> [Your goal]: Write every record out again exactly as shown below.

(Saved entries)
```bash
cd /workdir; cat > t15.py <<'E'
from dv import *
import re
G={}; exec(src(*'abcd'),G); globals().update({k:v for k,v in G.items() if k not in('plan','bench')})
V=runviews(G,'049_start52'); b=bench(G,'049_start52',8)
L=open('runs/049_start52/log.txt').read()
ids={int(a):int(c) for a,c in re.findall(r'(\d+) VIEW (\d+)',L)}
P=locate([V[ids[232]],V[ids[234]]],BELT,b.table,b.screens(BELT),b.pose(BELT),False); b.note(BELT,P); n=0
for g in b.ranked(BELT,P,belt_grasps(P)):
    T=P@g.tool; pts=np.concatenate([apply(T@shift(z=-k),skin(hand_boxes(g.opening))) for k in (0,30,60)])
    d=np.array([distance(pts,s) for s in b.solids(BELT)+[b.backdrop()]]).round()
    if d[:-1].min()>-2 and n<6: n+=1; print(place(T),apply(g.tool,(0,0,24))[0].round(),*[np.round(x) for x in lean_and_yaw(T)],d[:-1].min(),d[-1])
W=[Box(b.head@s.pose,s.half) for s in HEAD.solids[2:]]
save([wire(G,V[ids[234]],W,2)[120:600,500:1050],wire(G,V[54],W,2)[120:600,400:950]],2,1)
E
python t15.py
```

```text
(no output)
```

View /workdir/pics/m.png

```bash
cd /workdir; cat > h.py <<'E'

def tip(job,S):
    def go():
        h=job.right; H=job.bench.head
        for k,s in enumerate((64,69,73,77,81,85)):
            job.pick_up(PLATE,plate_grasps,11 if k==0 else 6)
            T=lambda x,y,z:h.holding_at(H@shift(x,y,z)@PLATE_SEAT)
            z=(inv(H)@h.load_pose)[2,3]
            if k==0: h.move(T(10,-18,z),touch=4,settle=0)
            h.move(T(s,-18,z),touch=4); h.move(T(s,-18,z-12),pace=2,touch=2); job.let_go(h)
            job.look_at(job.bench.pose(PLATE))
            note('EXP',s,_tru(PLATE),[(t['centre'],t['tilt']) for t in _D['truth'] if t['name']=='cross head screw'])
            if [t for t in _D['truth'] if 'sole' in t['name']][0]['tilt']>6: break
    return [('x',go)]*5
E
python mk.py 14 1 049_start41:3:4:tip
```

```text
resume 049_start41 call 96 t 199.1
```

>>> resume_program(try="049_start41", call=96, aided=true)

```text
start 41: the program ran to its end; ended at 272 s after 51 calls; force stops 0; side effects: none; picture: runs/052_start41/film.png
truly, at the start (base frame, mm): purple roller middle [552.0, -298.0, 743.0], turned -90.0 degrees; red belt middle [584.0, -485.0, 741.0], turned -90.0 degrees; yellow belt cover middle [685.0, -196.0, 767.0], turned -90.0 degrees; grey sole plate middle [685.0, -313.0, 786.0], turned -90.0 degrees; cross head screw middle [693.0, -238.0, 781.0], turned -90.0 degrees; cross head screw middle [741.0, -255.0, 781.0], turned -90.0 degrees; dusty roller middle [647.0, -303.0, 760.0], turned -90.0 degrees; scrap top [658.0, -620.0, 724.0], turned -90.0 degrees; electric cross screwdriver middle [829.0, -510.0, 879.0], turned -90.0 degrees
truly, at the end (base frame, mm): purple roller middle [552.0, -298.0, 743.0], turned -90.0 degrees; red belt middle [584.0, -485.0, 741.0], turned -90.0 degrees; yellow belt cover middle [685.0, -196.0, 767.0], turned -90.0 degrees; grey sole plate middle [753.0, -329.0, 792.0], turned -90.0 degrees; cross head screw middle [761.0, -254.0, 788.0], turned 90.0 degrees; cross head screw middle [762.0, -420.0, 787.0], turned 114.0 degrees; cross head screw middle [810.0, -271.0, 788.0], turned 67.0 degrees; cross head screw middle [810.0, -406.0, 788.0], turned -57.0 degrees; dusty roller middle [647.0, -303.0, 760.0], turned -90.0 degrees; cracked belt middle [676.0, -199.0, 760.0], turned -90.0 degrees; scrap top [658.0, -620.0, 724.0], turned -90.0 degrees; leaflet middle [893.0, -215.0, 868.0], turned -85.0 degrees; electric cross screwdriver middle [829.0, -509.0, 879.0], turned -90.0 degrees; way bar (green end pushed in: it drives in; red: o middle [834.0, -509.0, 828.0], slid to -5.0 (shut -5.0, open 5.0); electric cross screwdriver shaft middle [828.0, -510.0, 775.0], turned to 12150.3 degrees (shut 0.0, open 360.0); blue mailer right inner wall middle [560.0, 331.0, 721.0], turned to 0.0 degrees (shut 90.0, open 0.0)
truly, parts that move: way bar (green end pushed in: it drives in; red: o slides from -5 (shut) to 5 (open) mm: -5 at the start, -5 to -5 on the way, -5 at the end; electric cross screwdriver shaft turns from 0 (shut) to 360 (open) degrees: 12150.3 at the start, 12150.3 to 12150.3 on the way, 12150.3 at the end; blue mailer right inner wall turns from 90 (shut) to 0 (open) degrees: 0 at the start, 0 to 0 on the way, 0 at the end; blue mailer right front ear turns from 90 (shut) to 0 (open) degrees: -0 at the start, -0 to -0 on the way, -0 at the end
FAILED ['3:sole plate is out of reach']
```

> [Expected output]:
```bash
cd /workdir; cat > t15.py <<'E'
from dv import *
import re
G={}; exec(src(*'abcd'),G); globals().update({k:v for k,v in G.items() if k not in('plan','bench')})
V=runviews(G,'049_start52'); b=bench(G,'049_start52',8)
L=open('runs/049_start52/log.txt').read()
ids={int(a):int(c) for a,c in re.findall(r'(\d+) VIEW (\d+)',L)}
P=locate([V[ids[232]],V[ids[234]]],BELT,b.table,b.screens(BELT),b.pose(BELT),False); b.note(BELT,P); n=0
for g in b.ranked(BELT,P,belt_grasps(P)):
    T=P@g.tool; pts=np.concatenate([apply(T@shift(z=-k),skin(hand_boxes(g.opening))) for k in (0,30,60)])
    d=np.array([distance(pts,s) for s in b.solids(BELT)+[b.backdrop()]]).round()
    if d[:-1].min()>-2 and n<6: n+=1; print(place(T),apply(g.tool,(0,0,24))[0].round(),*[np.round(x) for x in lean_and_yaw(T)],d[:-1].min(),d[-1])
W=[Box(b.head@s.pose,s.half) for s in HEAD.solids[2:]]
save([wire(G,V[ids[234]],W,2)[120:600,500:1050],wire(G,V[54],W,2)[120:600,400:950]],2,1)
E
python t15.py
```

```text
(no output)
```

View /workdir/pics/m.png

```bash
cd /workdir; cat > h.py <<'E'

def tip(job,S):
    def go():
        h=job.right; H=job.bench.head
        for k,s in enumerate((64,69,73,77,81,85)):
            job.pick_up(PLATE,plate_grasps,11 if k==0 else 6)
            T=lambda x,y,z:h.holding_at(H@shift(x,y,z)@PLATE_SEAT)
            z=(inv(H)@h.load_pose)[2,3]
            if k==0: h.move(T(10,-18,z),touch=4,settle=0)
            h.move(T(s,-18,z),touch=4); h.move(T(s,-18,z-12),pace=2,touch=2); job.let_go(h)
            job.look_at(job.bench.pose(PLATE))
            note('EXP',s,_tru(PLATE),[(t['centre'],t['tilt']) for t in _D['truth'] if t['name']=='cross head screw'])
            if [t for t in _D['truth'] if 'sole' in t['name']][0]['tilt']>6: break
    return [('x',go)]*5
E
python mk.py 14 1 049_start41:3:4:tip
```

```text
resume 049_start41 call 96 t 199.1
```

>>> resume_program(try="049_start41", call=96, aided=true)

```text
start 41: the program ran to its end; ended at 272 s after 51 calls; force stops 0; side effects: none; picture: runs/052_start41/film.png
truly, at the start (base frame, mm): purple roller middle [552.0, -298.0, 743.0], turned -90.0 degrees; red belt middle [584.0, -485.0, 741.0], turned -90.0 degrees; yellow belt cover middle [685.0, -196.0, 767.0], turned -90.0 degrees; grey sole plate middle [685.0, -313.0, 786.0], turned -90.0 degrees; cross head screw middle [693.0, -238.0, 781.0], turned -90.0 degrees; cross head screw middle [741.0, -255.0, 781.0], turned -90.0 degrees; dusty roller middle [647.0, -303.0, 760.0], turned -90.0 degrees; scrap top [658.0, -620.0, 724.0], turned -90.0 degrees; electric cross screwdriver middle [829.0, -510.0, 879.0], turned -90.0 degrees
truly, at the end (base frame, mm): purple roller middle [552.0, -298.0, 743.0], turned -90.0 degrees; red belt middle [584.0, -485.0, 741.0], turned -90.0 degrees; yellow belt cover middle [685.0, -196.0, 767.0], turned -90.0 degrees; grey sole plate middle [753.0, -329.0, 792.0], turned -90.0 degrees; cross head screw middle [761.0, -254.0, 788.0], turned 90.0 degrees; cross head screw middle [762.0, -420.0, 787.0], turned 114.0 degrees; cross head screw middle [810.0, -271.0, 788.0], turned 67.0 degrees; cross head screw middle [810.0, -406.0, 788.0], turned -57.0 degrees; dusty roller middle [647.0, -303.0, 760.0], turned -90.0 degrees; cracked belt middle [676.0, -199.0, 760.0], turned -90.0 degrees; scrap top [658.0, -620.0, 724.0], turned -90.0 degrees; leaflet middle [893.0, -215.0, 868.0], turned -85.0 degrees; electric cross screwdriver middle [829.0, -509.0, 879.0], turned -90.0 degrees; way bar (green end pushed in: it drives in; red: o middle [834.0, -509.0, 828.0], slid to -5.0 (shut -5.0, open 5.0); electric cross screwdriver shaft middle [828.0, -510.0, 775.0], turned to 12150.3 degrees (shut 0.0, open 360.0); blue mailer right inner wall middle [560.0, 331.0, 721.0], turned to 0.0 degrees (shut 90.0, open 0.0)
truly, parts that move: way bar (green end pushed in: it drives in; red: o slides from -5 (shut) to 5 (open) mm: -5 at the start, -5 to -5 on the way, -5 at the end; electric cross screwdriver shaft turns from 0 (shut) to 360 (open) degrees: 12150.3 at the start, 12150.3 to 12150.3 on the way, 12150.3 at the end; blue mailer right inner wall turns from 90 (shut) to 0 (open) degrees: 0 at the start, 0 to 0 on the way, 0 at the end; blue mailer right front ear turns from 90 (shut) to 0 (open) degrees: -0 at the start, -0 to -0 on the way, -0 at the end
FAILED ['3:sole plate is out of reach']
```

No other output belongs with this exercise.